From 1995 to 2009, Rybak worked in the division of Criminal Investigation for the Horlivka city police.[4] In 2009 he joined the All-Ukrainian Association Fatherland (Batkivshchyna) and the next year headed its city's party cell.

In November 2010, Rybak became a member of the Horlivka city council.[4] During the 2012 Ukrainian parliamentary election, as a Batkivshchyna candidate, he ran for the Ukrainian parliament at the 41st electoral district (the Budonivskyi District of Donetsk) placing 4th with 5,195 votes (4.55%, winner Bobkov Oleksandr [uk; ru] of the Party of Regions won the district with 80.85% of the votes).[5]

Rybak was an active supporter of the 2013–2014 Euromaidan protest.[4]

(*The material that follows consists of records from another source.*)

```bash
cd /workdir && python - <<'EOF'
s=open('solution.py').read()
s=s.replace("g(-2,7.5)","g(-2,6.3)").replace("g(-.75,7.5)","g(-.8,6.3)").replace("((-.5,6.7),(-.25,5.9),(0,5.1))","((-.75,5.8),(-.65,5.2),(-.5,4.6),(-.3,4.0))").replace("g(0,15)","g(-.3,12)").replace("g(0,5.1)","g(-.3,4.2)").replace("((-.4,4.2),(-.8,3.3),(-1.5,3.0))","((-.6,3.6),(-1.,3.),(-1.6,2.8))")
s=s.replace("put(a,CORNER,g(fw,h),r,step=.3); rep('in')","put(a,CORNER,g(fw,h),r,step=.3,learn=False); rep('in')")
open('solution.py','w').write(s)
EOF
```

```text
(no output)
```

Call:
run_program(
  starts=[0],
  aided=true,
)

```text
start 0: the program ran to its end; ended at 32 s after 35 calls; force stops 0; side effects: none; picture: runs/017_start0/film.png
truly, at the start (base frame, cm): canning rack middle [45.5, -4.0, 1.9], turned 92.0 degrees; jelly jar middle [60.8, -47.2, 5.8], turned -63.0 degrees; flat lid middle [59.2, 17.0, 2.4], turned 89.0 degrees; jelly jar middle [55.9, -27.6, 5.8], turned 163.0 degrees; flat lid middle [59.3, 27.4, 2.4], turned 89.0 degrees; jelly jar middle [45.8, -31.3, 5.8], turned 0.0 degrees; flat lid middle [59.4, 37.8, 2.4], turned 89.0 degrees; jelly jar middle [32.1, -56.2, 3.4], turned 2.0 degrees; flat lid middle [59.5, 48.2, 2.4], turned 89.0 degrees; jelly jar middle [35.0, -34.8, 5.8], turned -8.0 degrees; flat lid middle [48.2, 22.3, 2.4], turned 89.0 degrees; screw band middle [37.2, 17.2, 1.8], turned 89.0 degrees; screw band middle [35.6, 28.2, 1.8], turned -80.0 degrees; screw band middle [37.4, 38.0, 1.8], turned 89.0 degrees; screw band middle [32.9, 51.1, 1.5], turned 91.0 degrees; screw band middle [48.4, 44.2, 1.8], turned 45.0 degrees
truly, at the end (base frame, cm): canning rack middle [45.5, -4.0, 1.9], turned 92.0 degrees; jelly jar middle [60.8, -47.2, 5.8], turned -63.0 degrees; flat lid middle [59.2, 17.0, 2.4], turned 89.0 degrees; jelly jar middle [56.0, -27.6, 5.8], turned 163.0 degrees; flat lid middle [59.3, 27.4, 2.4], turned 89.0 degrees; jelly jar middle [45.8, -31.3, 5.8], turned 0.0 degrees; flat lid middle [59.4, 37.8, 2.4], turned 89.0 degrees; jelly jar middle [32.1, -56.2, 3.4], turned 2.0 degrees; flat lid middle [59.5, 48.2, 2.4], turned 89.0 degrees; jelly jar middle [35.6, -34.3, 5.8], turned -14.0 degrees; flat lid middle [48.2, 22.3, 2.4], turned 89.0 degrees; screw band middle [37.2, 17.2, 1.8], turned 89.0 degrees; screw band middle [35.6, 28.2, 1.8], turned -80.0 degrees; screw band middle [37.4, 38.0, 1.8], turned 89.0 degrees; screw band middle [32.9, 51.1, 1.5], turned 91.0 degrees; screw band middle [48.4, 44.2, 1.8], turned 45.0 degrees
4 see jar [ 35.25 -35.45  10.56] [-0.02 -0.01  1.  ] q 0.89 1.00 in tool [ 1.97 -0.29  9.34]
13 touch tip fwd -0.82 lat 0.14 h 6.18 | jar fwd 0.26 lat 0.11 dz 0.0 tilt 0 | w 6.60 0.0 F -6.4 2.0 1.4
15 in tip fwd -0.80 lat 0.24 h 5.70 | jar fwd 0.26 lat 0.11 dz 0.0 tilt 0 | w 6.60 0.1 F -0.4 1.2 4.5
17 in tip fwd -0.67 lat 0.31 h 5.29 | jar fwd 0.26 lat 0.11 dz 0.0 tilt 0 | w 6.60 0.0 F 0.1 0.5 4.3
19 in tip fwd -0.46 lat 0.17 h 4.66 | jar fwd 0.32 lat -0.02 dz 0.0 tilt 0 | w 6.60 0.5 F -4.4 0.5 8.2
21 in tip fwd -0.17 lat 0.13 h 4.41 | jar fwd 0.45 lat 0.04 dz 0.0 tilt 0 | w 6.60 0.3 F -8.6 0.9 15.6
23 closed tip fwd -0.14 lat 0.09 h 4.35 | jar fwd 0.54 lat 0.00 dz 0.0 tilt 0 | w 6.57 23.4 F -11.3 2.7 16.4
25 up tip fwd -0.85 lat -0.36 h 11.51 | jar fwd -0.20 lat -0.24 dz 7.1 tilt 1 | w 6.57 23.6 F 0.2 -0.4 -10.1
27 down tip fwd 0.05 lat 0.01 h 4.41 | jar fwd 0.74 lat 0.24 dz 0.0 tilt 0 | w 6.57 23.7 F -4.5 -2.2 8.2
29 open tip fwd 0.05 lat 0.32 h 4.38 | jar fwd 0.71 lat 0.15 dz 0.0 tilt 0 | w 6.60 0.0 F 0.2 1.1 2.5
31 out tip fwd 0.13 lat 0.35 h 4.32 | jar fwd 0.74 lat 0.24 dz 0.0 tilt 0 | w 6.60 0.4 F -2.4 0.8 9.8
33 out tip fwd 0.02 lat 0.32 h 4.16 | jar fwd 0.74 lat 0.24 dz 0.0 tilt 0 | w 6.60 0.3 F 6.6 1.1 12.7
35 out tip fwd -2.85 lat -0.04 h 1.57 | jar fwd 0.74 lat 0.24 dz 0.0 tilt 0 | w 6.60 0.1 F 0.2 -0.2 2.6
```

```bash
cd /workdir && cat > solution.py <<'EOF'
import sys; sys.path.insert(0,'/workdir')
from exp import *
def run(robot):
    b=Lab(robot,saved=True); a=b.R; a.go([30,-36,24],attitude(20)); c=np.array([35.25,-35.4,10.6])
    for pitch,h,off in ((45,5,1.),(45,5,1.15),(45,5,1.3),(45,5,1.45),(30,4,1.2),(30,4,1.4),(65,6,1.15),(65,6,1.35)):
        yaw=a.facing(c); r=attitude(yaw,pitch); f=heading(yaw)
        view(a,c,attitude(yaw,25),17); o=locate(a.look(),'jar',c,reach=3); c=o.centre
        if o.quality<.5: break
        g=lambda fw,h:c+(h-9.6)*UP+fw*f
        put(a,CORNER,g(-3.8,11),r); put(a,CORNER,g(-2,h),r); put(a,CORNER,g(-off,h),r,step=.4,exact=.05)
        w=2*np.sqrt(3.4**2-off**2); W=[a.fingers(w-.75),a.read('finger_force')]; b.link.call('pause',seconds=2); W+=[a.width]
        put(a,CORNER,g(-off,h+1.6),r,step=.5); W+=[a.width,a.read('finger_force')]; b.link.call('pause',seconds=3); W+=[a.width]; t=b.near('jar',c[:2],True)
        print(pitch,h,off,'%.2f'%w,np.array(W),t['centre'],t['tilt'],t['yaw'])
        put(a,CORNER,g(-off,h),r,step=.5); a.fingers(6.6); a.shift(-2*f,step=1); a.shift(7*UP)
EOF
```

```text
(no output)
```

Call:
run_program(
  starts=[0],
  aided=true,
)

Rybak was abducted by separatists on 17 April 2014 after trying to raise the flag of Ukraine on Horlivka's town council building.[6] Later his body with signs of torture was found in the Torets River, along with other two bodies.[6] According to forensic reports, the victims were drowned, their bodies were covered with burns and stab wounds, and their stomachs were ripped open.[6] The two other victims were Kyiv Polytechnic Institute student Yuriy Popravka and 25-year-old Yuriy Diakovsky.[6]

In 2015 a memorial plaque was placed in Sloviansk after its liberation from Russian forces.[7]

In May 2020 Igor Strelkov, a key organizer of the Donetsk People's Republic's militant groups confessed in an interview with Ukrainian journalist Dmitry Gordon that he bore some responsibility for the killing of Rybak: "Naturally, Rybak, as a person who actively opposed the "militias", was an enemy in my eyes. And his death, probably, is to some extent also under my responsibility".[8]